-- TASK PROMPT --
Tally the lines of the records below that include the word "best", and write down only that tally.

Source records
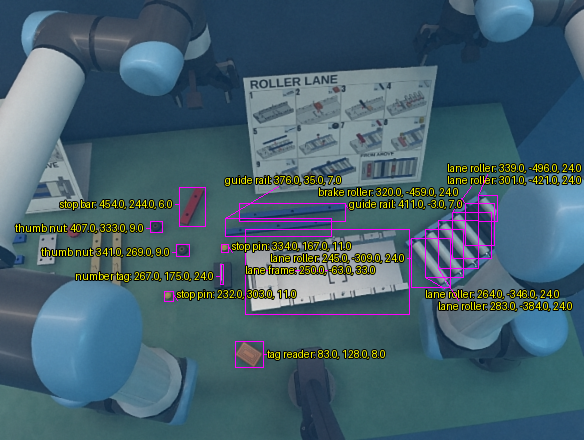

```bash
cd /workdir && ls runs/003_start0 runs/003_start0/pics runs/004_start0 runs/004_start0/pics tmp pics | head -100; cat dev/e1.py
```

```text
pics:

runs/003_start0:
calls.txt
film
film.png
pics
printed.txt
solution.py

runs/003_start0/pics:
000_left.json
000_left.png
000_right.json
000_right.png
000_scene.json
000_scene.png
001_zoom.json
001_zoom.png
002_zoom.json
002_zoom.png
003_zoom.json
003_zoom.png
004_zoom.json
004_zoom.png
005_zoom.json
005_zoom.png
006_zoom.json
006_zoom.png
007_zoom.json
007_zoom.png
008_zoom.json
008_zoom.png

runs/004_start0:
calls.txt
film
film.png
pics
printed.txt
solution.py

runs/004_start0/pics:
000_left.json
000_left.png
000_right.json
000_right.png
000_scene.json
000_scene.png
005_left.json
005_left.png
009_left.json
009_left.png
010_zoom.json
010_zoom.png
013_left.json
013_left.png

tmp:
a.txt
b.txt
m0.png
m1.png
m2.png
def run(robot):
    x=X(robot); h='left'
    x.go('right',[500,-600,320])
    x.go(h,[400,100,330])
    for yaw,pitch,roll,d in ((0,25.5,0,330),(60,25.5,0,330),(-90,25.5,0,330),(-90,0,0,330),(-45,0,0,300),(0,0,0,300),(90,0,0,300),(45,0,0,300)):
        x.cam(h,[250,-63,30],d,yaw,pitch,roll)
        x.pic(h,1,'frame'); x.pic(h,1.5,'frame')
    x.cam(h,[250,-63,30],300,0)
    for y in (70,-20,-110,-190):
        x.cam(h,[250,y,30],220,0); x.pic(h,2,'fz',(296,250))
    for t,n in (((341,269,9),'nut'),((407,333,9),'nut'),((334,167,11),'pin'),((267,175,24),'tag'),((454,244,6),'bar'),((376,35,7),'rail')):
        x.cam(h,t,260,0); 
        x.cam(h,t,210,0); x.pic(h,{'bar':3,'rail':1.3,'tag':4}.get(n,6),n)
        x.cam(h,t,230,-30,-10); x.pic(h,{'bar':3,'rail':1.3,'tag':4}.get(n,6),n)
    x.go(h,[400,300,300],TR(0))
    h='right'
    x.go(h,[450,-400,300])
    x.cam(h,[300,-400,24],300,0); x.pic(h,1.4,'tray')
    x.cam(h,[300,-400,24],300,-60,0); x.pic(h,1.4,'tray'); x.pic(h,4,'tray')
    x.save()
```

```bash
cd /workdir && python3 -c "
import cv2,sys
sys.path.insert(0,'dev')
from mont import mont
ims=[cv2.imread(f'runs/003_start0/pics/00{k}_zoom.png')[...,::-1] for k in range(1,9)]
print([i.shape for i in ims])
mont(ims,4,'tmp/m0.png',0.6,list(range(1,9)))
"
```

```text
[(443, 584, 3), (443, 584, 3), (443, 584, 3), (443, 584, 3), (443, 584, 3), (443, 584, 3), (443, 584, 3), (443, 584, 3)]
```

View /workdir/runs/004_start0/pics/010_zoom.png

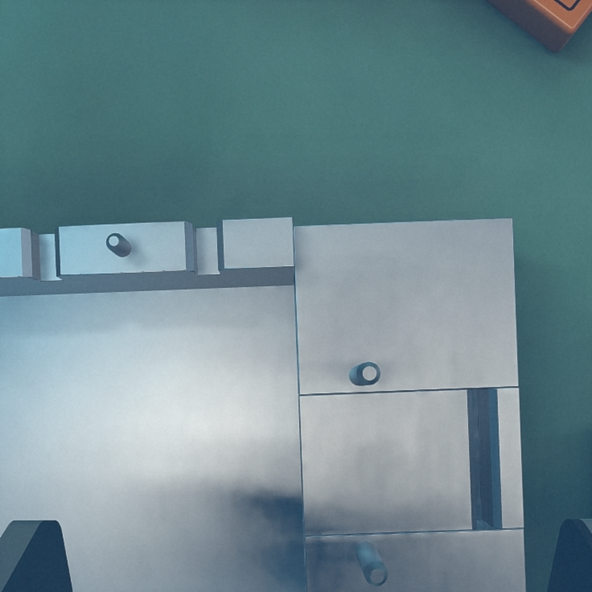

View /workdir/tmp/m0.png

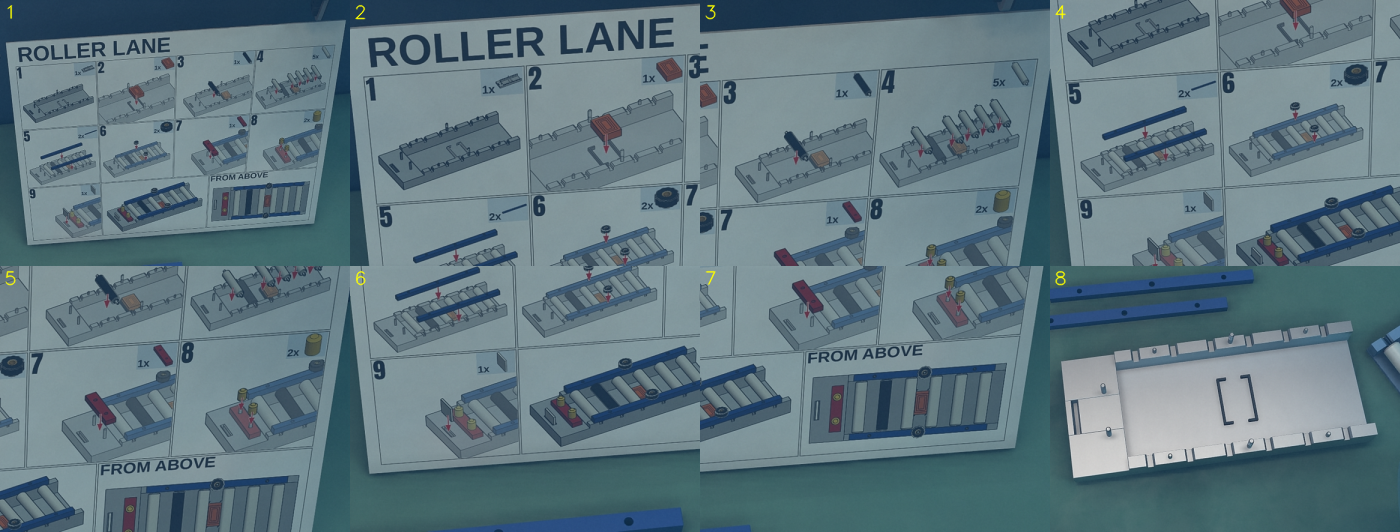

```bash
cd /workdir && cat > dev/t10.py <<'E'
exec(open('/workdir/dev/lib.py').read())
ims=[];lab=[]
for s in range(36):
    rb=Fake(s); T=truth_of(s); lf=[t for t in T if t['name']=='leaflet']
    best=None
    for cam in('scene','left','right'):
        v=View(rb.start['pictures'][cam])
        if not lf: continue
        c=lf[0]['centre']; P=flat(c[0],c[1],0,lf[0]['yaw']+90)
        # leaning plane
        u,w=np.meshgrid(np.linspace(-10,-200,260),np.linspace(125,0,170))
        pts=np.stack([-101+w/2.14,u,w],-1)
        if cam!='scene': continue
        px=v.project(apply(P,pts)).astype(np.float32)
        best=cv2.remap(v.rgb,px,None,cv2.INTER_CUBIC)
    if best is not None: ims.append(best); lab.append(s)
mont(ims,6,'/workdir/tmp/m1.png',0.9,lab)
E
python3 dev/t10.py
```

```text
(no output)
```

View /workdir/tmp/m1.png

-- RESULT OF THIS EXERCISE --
3